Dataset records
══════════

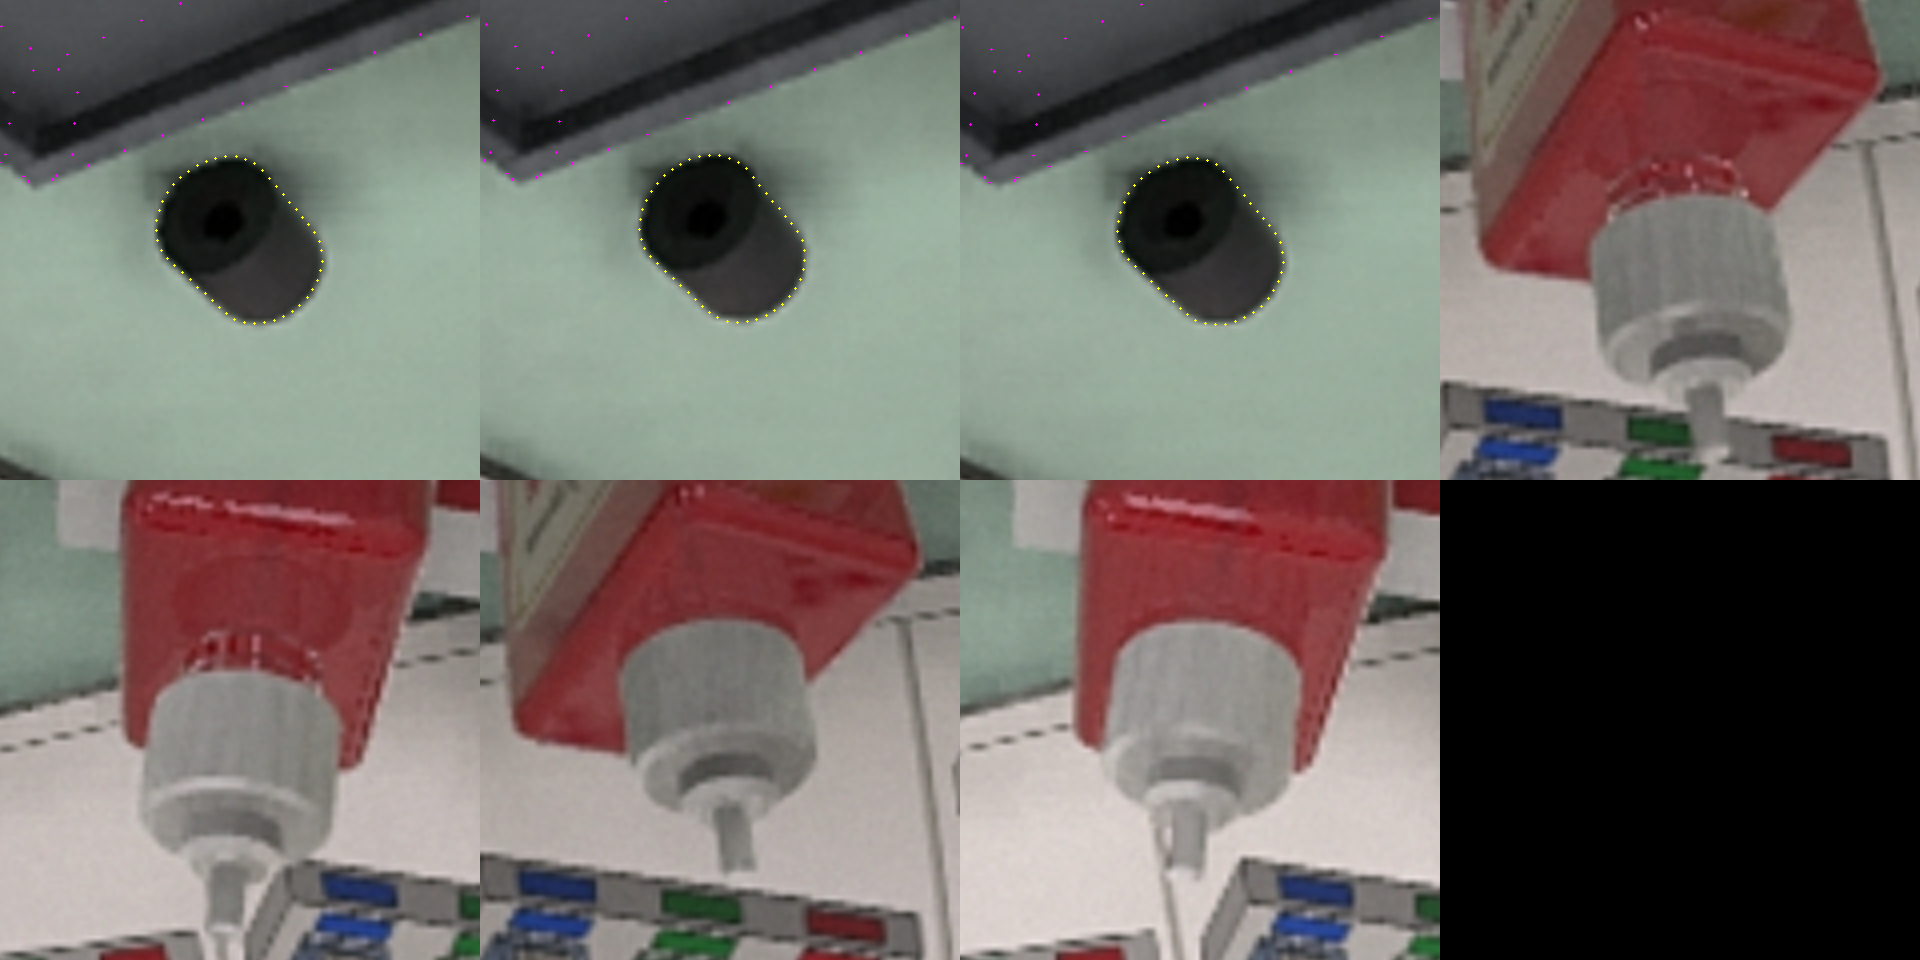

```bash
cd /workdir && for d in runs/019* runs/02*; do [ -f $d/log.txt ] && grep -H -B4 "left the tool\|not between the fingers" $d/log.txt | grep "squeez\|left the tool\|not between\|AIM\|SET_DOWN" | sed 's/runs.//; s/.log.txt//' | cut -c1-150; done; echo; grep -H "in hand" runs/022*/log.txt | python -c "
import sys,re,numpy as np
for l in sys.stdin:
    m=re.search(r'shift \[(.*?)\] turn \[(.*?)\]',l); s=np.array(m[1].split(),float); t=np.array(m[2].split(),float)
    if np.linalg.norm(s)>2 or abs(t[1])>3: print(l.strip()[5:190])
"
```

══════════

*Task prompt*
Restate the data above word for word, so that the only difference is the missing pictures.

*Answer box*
```bash
cd /workdir && for d in runs/019* runs/02*; do [ -f $d/log.txt ] && grep -H -B4 "left the tool\|not between the fingers" $d/log.txt | grep "squeez\|left the tool\|not between\|AIM\|SET_DOWN" | sed 's/runs.//; s/.log.txt//' | cut -c1-150; done; echo; grep -H "in hand" runs/022*/log.txt | python -c "
import sys,re,numpy as np
for l in sys.stdin:
    m=re.search(r'shift \[(.*?)\] turn \[(.*?)\]',l); s=np.array(m[1].split(),float); t=np.array(m[2].split(),float)
    if np.linalg.norm(s)>2 or abs(t[1])>3: print(l.strip()[5:190])
"
```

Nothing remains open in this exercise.